In order to get around international treaties, DSTs tax revenues rather than profits. But this end run creates significant economic inequalities. Revenue taxes are especially burdensome on firms with low or negative profit margins, making it harder for new companies to gain scale. Although the tax rate is set low, it can still pose a large burden to profitable companies. For a business with profit margins of 15 percent, a 3 percent revenue tax is equivalent to an income tax of 23 percent. For a company with only a 5 percent margin, it is equivalent to a 63 percent tax on profits. Rates this high can affect both the competitiveness and viability of even established firms.
Second, DST’s clearly discriminate against large, foreign companies. In its investigation of France’s DST the USTR concluded that only one of the firms likely to be affected by the tax was French. Seventeen were American. However, the final version of the DST excluded even this one firm. It is true that countries could accomplish the same result with a Value Added Tax on the sales of foreign firms, but only if it also applied the tax to sales of domestic companies. In its investigation of France’s DST, the USTR correctly concluded that the tax was inconsistent with international tax principles. Many analysts have concluded that DSTs also violate international trade agreements.

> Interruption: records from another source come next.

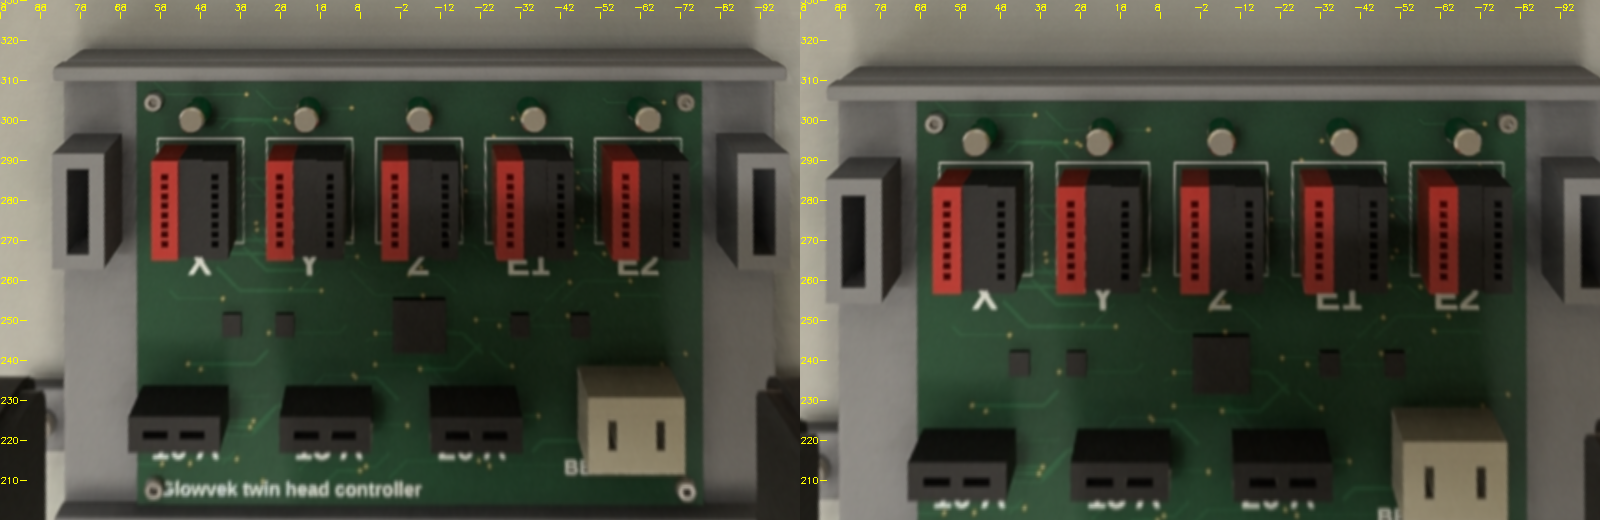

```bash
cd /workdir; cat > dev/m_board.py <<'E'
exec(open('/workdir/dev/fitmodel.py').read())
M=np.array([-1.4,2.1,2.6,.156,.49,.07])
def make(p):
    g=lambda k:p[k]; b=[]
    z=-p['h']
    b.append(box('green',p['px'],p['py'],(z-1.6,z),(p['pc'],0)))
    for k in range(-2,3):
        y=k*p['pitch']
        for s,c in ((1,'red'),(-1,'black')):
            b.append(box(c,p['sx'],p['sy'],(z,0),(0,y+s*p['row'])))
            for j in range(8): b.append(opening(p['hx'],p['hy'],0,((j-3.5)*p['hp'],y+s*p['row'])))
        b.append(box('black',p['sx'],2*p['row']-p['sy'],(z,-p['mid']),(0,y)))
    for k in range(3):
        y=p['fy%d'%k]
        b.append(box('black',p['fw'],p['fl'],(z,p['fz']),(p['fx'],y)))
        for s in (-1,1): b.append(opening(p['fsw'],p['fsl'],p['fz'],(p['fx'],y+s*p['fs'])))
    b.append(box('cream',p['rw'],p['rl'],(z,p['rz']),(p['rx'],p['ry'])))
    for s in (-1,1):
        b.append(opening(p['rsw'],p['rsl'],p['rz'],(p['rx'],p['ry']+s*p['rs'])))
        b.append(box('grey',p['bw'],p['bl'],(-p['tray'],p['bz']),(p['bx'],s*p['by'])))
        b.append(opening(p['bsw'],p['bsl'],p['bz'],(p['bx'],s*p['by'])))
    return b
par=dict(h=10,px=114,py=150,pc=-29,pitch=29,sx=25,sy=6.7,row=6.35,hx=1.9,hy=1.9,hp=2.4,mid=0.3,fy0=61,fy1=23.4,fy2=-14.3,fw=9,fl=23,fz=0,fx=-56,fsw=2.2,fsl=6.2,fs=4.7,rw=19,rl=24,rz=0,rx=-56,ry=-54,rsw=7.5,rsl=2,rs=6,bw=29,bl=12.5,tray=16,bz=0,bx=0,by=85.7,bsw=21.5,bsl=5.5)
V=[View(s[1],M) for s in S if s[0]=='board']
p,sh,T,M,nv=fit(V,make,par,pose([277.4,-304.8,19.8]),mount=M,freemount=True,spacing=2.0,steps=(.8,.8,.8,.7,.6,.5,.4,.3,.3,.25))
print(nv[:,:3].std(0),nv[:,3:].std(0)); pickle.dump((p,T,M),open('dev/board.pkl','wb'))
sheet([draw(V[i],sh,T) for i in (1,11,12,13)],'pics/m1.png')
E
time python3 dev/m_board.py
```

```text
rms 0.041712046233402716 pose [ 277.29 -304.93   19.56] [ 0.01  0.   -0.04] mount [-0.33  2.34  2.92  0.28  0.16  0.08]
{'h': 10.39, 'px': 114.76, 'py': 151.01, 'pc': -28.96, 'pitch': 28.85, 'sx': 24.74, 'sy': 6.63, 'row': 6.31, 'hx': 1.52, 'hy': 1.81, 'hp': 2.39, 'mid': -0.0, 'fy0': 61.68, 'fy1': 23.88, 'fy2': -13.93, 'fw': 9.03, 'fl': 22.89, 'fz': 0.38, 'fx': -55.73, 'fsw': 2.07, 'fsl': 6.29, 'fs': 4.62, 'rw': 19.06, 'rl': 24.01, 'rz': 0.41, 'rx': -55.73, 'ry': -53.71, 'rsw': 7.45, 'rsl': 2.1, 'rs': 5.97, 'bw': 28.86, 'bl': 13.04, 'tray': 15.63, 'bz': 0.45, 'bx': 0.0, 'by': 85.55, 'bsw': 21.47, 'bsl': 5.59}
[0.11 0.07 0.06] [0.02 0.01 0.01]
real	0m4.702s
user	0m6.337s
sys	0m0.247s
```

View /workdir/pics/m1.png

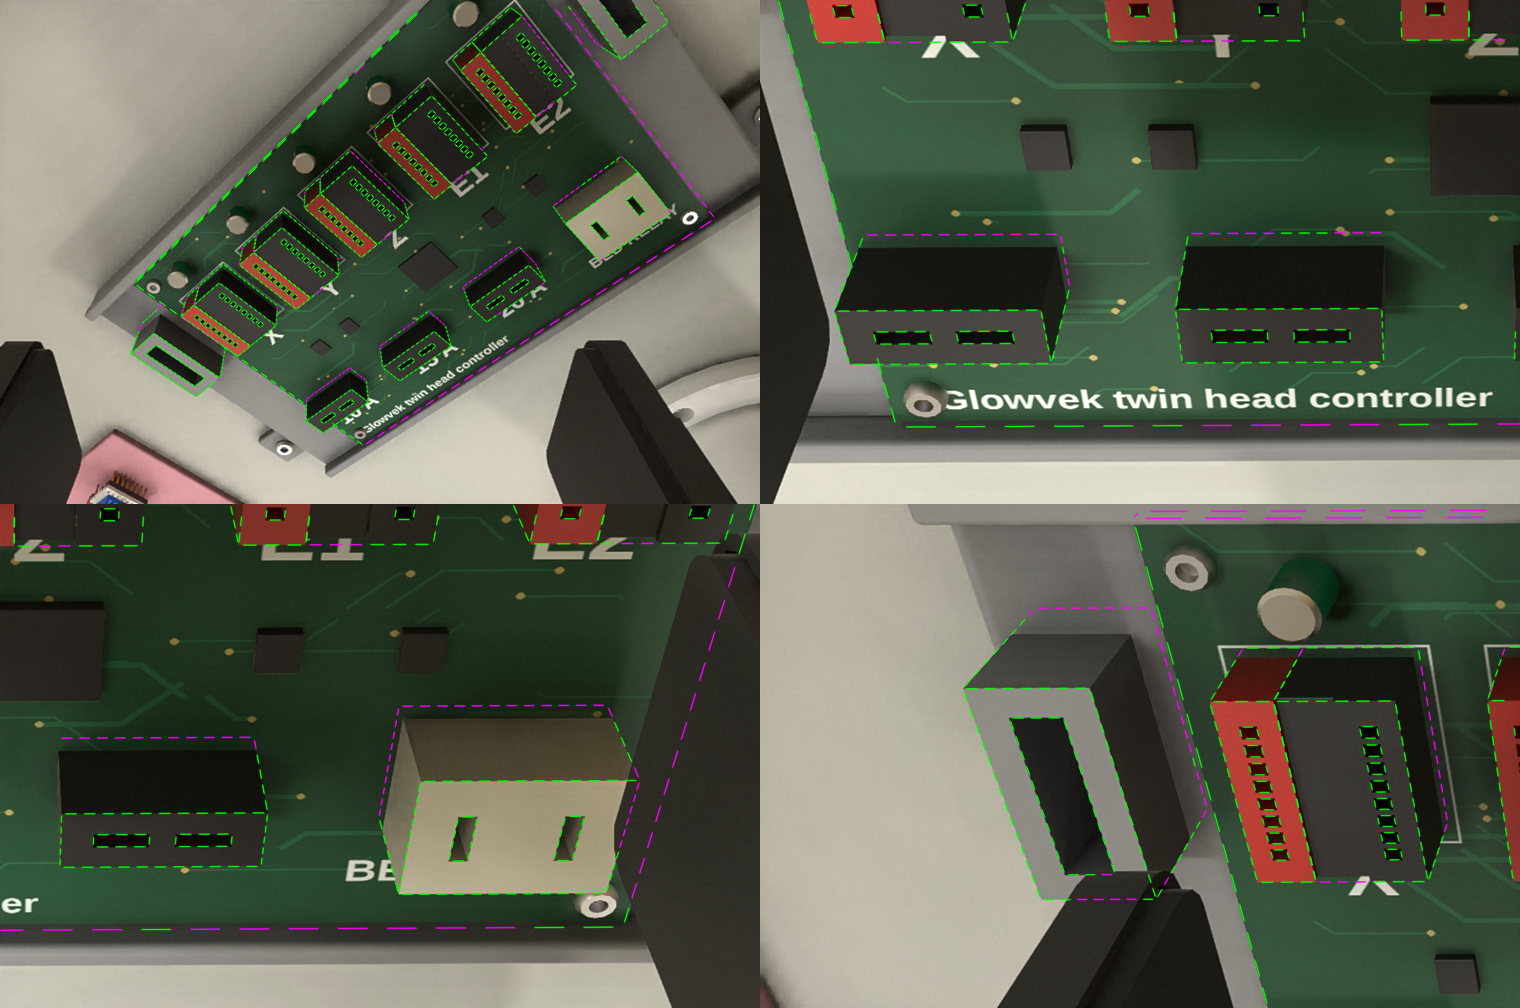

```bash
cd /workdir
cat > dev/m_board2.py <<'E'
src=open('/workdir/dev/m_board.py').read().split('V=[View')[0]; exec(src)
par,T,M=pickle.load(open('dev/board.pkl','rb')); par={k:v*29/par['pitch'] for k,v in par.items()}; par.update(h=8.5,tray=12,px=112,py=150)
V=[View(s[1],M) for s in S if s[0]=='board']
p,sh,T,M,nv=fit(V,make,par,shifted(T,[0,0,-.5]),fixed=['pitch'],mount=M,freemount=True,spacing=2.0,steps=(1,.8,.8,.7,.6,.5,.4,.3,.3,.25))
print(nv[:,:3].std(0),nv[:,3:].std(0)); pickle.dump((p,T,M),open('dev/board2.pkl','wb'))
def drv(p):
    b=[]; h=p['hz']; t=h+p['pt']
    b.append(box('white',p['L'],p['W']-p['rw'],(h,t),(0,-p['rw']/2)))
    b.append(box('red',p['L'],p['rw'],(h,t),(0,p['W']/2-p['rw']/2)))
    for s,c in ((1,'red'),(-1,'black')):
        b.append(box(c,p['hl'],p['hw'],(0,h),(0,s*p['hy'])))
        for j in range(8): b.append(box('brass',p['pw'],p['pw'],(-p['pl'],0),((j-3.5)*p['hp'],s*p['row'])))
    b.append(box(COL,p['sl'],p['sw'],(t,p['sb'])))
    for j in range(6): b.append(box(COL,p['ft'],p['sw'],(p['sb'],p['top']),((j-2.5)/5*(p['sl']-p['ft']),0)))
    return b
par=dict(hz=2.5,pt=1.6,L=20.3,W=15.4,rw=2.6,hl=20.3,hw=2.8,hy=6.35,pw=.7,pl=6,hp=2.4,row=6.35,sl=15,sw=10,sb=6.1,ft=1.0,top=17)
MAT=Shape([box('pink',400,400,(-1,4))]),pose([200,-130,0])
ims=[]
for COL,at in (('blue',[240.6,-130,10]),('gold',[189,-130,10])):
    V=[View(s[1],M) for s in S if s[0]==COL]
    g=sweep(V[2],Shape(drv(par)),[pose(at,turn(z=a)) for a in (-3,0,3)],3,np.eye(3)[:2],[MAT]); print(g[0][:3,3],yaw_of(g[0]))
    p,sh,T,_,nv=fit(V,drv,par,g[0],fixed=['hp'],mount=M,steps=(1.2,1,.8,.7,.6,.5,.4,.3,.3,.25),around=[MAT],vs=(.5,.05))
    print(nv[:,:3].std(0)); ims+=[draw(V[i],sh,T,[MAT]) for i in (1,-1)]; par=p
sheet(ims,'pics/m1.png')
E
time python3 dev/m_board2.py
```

Third, the argument of user-created value is also misguided. In every respect, the real value of an Internet service such as Google Search, Uber, or Amazon Marketplace is the software and business model created by the company. Consumers use these services because they derive great value from them. This in turn attracts other users. But the source of value remains the company, not users. The vast majority of users create little of value to the company, yet they are allowed to use the service for free. Google users in France create no more value that Mercedes drivers in the United States. Such a major change to long-standing international practice should not be implemented unilaterally.
Fourth, Internet companies are not unique. DSTs typically target a few narrow sources of revenue such as the sale of information provided by users, the sale of advertising; and fees for operating a multi-sided platform. The United States has correctly argued that any change in the nexus requirement should not create an artificial divide between digital and nondigital products. Technology is rapidly increasing the digitalization of other industries. Thus problems associated with valuing software, the reduced need for permanent establishments, the ability to conclude sales over the Internet, and the ease of outsourcing routine functions will increasingly affect all industries, not just those targeted by DSTs. The OECD has previously warned countries not to ring fence the digital companies from the rest of the world economy. For all these reasons, DSTs represent a dangerous trend in international tax law. The United States should strongly oppose them even as it works within the OECD to update current tax law to a changing world.